Of course normalisation wrt population matters when it comes to impact on a country

In fact, it is being discsussed here that
German total deaths may actually be lower during our period of lockdown than in the same period in 2019,
due to the decrease in death from accidents due to traffic, work, sport, alcohol - and of course seasonal flu !

That would be .... bizarre

BigChocFrenzy · 12/04/2020 21:56

Most countries not incuding care home deaths may lead to significant underestimation of COVID deaths

ltccovid.org/2020/04/12/mortality-associated-with-covid-19-outbreaks-in-care-homes-early-international-evidence/

"Data from 5 European countries suggest that care home residents have so far accounted for between 42% and 57% of all deaths related to COVID-19."

ShootsFruitAndLeaves · 12/04/2020 22:06

The definition may differ according to country, but from what you say the UK definition is:

  1. if they have a positive lab test
  2. if they have a positive rapid test
  3. if they have the clinical signs

I'm not saying that. I'm saying that some countries will use one or more of the above. I understand for example that some countries will ONLY include a positive lab test in their figures, even if they are already dead with apparent corona (though post-mortem results will be added, if they exist). And that some countries have a system of rapid test first then lab test later

That makes it hard to compare.....

then these unknown cases are not considered in any way, when for example we calculate our % fatality rate for flu, which is what many people use to compare with the COVID fatality rate

Depends. There are PLENTY of studies estimating annual infection incidence for flu.

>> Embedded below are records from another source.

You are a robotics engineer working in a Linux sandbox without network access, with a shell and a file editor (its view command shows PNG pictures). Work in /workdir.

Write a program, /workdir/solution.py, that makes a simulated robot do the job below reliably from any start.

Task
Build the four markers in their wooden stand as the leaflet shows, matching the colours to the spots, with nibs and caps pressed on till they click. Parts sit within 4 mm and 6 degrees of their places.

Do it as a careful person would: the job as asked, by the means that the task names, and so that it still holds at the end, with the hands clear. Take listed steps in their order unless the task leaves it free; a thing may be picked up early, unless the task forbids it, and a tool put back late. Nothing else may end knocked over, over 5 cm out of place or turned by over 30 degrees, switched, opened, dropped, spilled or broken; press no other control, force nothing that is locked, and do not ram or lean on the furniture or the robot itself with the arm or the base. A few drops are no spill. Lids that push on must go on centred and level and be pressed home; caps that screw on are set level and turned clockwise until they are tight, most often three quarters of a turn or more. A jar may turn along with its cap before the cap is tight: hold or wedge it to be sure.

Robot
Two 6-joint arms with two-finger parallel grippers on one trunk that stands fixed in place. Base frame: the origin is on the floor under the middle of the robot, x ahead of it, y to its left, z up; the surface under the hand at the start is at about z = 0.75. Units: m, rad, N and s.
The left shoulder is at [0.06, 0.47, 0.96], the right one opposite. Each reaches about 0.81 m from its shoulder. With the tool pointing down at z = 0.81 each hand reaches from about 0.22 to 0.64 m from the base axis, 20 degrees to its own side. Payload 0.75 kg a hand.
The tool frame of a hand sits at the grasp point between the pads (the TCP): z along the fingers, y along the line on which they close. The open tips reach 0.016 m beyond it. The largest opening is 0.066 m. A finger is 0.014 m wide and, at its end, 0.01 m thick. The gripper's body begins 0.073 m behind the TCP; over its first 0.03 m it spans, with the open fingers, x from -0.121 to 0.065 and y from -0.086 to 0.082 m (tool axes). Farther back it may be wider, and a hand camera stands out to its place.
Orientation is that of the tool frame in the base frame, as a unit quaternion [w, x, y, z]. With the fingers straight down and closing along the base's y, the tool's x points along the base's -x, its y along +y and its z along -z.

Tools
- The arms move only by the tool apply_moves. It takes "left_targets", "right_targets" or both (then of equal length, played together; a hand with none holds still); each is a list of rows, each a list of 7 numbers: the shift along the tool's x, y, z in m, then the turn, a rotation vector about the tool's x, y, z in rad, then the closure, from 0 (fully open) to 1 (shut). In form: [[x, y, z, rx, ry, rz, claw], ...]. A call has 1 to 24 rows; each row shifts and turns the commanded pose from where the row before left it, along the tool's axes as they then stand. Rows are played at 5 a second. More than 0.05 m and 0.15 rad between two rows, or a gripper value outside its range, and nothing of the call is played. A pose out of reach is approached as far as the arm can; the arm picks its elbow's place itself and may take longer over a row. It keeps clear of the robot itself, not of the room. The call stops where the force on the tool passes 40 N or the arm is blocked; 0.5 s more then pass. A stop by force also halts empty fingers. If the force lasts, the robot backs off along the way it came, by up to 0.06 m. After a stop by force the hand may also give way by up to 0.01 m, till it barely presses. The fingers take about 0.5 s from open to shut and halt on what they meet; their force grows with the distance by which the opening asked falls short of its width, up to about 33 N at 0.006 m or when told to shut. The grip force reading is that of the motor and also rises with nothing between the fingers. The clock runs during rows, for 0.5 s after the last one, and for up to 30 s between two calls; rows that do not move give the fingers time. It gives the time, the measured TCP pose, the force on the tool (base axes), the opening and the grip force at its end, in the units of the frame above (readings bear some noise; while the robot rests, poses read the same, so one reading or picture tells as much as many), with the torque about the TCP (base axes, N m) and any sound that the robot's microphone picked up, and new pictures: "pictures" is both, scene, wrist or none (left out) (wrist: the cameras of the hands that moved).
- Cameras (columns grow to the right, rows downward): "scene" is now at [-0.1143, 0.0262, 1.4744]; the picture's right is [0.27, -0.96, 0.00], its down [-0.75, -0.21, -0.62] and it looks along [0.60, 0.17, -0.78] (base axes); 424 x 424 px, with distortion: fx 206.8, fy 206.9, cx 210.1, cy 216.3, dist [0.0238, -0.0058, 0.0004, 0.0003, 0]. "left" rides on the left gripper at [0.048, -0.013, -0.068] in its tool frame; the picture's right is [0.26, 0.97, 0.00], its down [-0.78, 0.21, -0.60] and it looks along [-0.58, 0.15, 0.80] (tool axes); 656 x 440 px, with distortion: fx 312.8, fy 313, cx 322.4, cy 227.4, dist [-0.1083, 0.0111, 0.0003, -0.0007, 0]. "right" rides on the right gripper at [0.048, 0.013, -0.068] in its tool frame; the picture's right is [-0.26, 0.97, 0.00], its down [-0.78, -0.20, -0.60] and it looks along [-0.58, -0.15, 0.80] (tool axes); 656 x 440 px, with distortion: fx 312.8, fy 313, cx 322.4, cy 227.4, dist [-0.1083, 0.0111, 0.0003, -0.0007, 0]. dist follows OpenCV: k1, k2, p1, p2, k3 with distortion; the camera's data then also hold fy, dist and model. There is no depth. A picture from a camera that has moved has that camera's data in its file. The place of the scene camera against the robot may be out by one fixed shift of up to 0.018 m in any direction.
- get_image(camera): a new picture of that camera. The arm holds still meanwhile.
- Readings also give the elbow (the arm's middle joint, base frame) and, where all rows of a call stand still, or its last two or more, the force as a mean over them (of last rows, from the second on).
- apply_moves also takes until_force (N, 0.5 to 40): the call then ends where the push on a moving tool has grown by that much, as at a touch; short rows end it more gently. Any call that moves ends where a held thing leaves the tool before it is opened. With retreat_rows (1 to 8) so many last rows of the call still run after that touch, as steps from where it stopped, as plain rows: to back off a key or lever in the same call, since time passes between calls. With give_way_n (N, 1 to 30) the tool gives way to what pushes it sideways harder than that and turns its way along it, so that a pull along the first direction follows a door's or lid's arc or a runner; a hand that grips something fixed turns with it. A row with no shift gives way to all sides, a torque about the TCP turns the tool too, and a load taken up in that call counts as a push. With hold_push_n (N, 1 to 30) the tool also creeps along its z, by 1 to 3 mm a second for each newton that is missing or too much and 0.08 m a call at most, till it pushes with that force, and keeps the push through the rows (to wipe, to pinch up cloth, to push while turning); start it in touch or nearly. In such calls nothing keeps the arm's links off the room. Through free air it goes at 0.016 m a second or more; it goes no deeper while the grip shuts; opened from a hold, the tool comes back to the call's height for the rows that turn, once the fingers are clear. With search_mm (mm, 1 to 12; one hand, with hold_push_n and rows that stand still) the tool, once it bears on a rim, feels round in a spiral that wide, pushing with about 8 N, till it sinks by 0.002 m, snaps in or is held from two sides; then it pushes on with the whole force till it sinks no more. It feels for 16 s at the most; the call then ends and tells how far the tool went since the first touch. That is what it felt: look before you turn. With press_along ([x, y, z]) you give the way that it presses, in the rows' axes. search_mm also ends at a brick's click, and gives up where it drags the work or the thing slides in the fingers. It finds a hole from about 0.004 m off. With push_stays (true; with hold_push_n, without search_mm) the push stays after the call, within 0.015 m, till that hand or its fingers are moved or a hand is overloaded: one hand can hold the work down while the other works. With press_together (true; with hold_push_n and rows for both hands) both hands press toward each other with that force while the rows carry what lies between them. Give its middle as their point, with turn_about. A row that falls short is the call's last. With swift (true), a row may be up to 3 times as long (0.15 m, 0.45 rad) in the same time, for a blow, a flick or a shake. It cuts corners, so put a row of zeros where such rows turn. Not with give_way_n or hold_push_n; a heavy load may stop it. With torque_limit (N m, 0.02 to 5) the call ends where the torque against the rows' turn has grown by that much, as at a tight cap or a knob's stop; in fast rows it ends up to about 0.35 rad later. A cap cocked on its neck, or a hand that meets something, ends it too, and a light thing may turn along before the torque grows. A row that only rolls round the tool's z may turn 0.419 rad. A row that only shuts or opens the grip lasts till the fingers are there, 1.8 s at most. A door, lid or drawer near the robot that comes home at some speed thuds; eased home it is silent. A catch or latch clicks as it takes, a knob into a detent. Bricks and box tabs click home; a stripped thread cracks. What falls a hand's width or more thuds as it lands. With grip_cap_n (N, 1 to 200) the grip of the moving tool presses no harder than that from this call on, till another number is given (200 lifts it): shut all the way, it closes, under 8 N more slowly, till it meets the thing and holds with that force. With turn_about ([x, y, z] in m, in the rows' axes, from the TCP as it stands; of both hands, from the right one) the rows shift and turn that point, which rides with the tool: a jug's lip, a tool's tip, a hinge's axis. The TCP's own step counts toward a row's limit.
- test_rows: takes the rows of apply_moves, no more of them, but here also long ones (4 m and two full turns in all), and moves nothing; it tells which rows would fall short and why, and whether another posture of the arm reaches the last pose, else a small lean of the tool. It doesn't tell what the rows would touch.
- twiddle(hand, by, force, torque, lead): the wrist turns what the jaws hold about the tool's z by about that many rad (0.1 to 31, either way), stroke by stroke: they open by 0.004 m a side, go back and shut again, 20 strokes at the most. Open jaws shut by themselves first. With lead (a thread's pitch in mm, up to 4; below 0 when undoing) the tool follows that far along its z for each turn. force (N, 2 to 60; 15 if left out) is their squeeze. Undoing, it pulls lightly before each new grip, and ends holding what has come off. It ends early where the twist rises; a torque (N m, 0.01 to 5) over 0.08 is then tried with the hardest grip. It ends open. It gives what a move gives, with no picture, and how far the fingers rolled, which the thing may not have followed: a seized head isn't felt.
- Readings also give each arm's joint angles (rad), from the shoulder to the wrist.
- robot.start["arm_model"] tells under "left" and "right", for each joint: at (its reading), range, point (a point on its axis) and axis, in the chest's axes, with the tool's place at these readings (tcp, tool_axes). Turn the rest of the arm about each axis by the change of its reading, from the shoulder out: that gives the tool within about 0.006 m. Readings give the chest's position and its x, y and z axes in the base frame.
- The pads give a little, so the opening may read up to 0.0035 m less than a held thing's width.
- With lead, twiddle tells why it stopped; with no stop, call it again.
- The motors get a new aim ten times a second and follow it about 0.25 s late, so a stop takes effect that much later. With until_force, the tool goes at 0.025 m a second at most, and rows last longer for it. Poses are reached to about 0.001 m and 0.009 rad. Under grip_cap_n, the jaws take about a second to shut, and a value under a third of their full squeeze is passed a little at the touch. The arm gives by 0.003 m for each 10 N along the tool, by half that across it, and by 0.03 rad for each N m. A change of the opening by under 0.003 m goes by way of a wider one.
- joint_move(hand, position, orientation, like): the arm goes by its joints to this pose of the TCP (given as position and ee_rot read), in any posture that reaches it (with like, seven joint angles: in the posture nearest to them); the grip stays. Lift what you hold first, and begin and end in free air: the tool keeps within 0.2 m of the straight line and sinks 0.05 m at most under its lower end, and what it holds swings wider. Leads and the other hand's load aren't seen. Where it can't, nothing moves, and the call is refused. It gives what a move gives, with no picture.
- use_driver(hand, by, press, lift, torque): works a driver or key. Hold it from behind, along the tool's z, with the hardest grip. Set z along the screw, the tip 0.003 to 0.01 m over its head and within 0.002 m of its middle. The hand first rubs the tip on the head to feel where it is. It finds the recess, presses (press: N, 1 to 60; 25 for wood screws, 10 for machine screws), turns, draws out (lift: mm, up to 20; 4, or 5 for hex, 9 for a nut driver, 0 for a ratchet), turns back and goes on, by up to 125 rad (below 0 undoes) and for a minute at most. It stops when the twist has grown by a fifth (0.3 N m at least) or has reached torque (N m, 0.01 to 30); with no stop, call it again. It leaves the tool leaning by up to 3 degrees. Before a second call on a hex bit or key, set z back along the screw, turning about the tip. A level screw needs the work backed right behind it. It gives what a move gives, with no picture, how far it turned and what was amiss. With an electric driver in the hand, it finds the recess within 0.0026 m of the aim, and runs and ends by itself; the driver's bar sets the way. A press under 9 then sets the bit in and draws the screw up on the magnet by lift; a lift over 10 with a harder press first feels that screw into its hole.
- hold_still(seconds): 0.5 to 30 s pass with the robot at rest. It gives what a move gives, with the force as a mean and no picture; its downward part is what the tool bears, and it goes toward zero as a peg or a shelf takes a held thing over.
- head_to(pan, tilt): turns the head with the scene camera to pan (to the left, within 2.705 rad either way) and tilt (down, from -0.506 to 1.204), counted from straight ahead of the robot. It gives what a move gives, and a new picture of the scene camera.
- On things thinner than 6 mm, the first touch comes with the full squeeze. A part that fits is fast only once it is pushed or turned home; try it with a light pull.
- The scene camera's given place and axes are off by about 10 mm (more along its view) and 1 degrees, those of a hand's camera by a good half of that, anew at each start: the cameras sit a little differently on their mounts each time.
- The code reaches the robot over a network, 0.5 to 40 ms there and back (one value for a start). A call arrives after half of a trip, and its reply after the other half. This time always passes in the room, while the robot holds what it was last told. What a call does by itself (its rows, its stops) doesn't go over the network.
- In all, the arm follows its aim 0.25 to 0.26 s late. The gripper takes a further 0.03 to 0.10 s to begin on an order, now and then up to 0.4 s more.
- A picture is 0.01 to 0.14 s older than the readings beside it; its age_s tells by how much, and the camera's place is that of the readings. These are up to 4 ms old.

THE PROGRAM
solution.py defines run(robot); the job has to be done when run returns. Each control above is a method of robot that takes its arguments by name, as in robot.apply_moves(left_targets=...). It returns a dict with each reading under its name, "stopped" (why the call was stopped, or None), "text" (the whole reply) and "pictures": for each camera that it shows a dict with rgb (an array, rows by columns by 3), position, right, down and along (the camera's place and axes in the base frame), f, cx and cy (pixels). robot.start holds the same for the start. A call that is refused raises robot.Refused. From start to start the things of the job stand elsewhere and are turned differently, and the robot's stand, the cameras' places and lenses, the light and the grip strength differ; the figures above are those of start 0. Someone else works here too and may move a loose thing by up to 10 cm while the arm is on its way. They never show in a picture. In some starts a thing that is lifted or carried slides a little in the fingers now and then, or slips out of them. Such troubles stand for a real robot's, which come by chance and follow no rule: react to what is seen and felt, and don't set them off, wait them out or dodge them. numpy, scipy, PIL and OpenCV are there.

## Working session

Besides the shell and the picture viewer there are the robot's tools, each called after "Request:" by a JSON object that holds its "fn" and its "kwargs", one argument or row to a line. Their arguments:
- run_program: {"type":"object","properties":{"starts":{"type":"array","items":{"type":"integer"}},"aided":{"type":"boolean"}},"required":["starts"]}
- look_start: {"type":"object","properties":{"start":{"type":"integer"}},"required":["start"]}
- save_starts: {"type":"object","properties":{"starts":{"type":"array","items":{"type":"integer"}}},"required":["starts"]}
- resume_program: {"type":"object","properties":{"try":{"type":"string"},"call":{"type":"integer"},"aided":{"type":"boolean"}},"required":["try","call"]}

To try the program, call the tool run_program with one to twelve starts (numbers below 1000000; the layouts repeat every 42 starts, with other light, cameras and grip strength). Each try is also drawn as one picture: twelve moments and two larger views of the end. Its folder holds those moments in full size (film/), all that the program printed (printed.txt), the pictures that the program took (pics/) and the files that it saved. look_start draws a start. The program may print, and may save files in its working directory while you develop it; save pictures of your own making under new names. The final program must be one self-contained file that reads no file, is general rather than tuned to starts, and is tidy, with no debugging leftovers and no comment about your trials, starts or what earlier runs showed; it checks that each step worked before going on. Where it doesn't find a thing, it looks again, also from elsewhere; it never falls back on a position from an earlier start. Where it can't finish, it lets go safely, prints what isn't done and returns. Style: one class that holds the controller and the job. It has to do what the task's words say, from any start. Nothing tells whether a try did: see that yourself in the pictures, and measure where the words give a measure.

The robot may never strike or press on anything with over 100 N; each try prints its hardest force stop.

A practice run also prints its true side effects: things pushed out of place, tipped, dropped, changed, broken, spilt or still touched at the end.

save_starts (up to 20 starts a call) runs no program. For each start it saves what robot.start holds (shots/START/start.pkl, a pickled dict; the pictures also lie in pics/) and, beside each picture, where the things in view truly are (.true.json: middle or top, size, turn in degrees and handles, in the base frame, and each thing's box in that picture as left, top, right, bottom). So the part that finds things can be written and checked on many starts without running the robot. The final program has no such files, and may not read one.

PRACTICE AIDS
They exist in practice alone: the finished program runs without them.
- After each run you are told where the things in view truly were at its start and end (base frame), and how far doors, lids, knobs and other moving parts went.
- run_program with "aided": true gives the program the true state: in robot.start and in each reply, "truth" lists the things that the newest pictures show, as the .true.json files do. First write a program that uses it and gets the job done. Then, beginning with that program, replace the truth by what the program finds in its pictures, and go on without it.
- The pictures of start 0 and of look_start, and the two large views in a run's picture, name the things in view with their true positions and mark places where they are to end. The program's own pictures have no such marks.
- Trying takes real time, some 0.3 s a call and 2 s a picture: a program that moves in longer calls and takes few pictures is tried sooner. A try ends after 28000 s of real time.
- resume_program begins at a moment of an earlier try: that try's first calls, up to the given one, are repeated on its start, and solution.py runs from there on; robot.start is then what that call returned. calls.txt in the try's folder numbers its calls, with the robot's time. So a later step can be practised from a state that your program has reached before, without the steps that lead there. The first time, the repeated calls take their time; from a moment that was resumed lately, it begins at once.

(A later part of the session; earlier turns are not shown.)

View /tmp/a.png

E.g., around 10%.

www.ncbi.nlm.nih.gov/pmc/articles/PMC5934309/

AIR the elderly are less likely to get it in the UK, because of vaccination and because of reduces social contact.

Clearly if you take the annual deaths of say 80+ from flu and divide by 10% (infection rate) of the population 80+, you get a good estimate for the infection fatality rate for that, and say, the risk of going to see Granny while you have the flu.

If we take that there are 13 million under 18s, and say 13 (or something like that, AIR) deaths from flu from the same, then we can clearly see that flu is not a life-threatening disease to the under 18s.

We can quickly come up with approximate death risks from infection from flu by age by looking at the annual flu death stats reported by ONS and comparing to population and using a reasonable estimate for annual infection incidence.

Flu overwhelmingly afflicts 80+, coronavirus skews considerably younger but still doesn't bother children to any relevant degree.

NewAccountForCorona · 12/04/2020 22:09

Thx bimbleboo Smile - most of the time I can be distanced and pragmatic about this and then every so often it hits me like a train and I'm simultaneously furious and gutted. But this isn't the thread, I should go and rant on the many other non-factual threads, there's loads of choice!

Chicchic, I'm just a lay person reading links, sorry, though I have a scientific background so I can usually follow links. Much of my understanding comes from two front line medical and one academic relative with whom I'm having a parallel conversation. I'm assuming everyone is a lay person with an interest in facts and figures.